Apropos of its "only in L.A." plotline, Anthony Pellicano's trial could turn out to be a star-studded affair.

Chris Rock, Sylvester Stallone, Gary Shandling, Farrah Fawcett, Keith Carradine, Die Hard director John McTiernan and multiple studio executives and high-profile lawyers have made the list of potential prosecution witnesses made public on Wednesday.

A jury has been seated and opening statements are expected to kick off Thursday in Pellicano's trial on federal wiretapping and racketeering charges charges, with the former Hollywood dirt digger-upper planning to act as his own attorney.

Paramount Pictures chief executive Brad Grey, Universal Studios president Ron Meyer, erstwhile top talent agent Michael Ovitz and celebrity attorney Bert Fields are also among the 127 people who could be called to testify.

Rock has been identified as a former client of Pellicano's, having hired the private investigator to look into a paternity suit filed against him by model Monika Zsibrita in 1999.

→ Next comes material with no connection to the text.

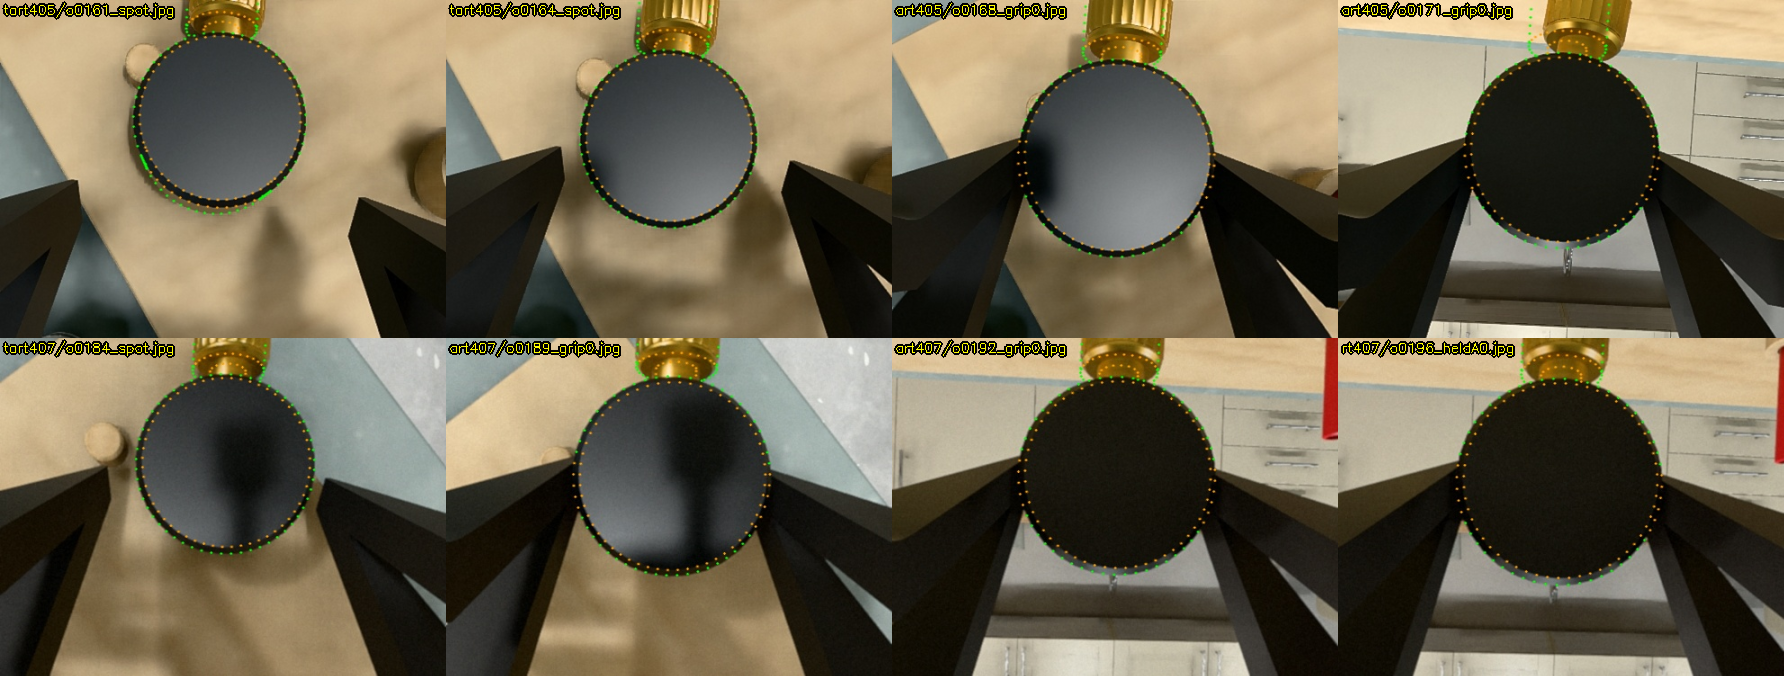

The comedian admitted to employing Pellicano based on the detective's previously "excellent reputation," but he maintains he was unaware of the PI's allegedly unscrupulous tactics, which per authorities' accounts have included planting illegal wiretaps and utilizing insider contacts to comb trough the Los Angeles Police Department's confidential criminal database.

Stallone, Shandling and Carradine, meanwhile, have allegedly been on the receiving end of Pellicano's brand of hardball, targeted while the investigator was under the employ of others.

Carradine sued Pellicano in March 2006, accusing him of illicit eavesdropping while working for his ex-wife, Sandra Will Carradine, during their nasty divorce battle in the late 1990s, charging the duo were romantically involved at the time.

McTiernan remains free on $50,000 bail while he appeals his four-month prison sentence for lying to federal investigators in connection with their pursuit of Pellicano.

The filmmaker, one of 13 people charged in connection with Pellicano's alleged activities, originally claimed to have no knowledge of the private eye's illegal doings, but authorities later learned he had hired Pellicano specifically to listen in on a business associate's conversations.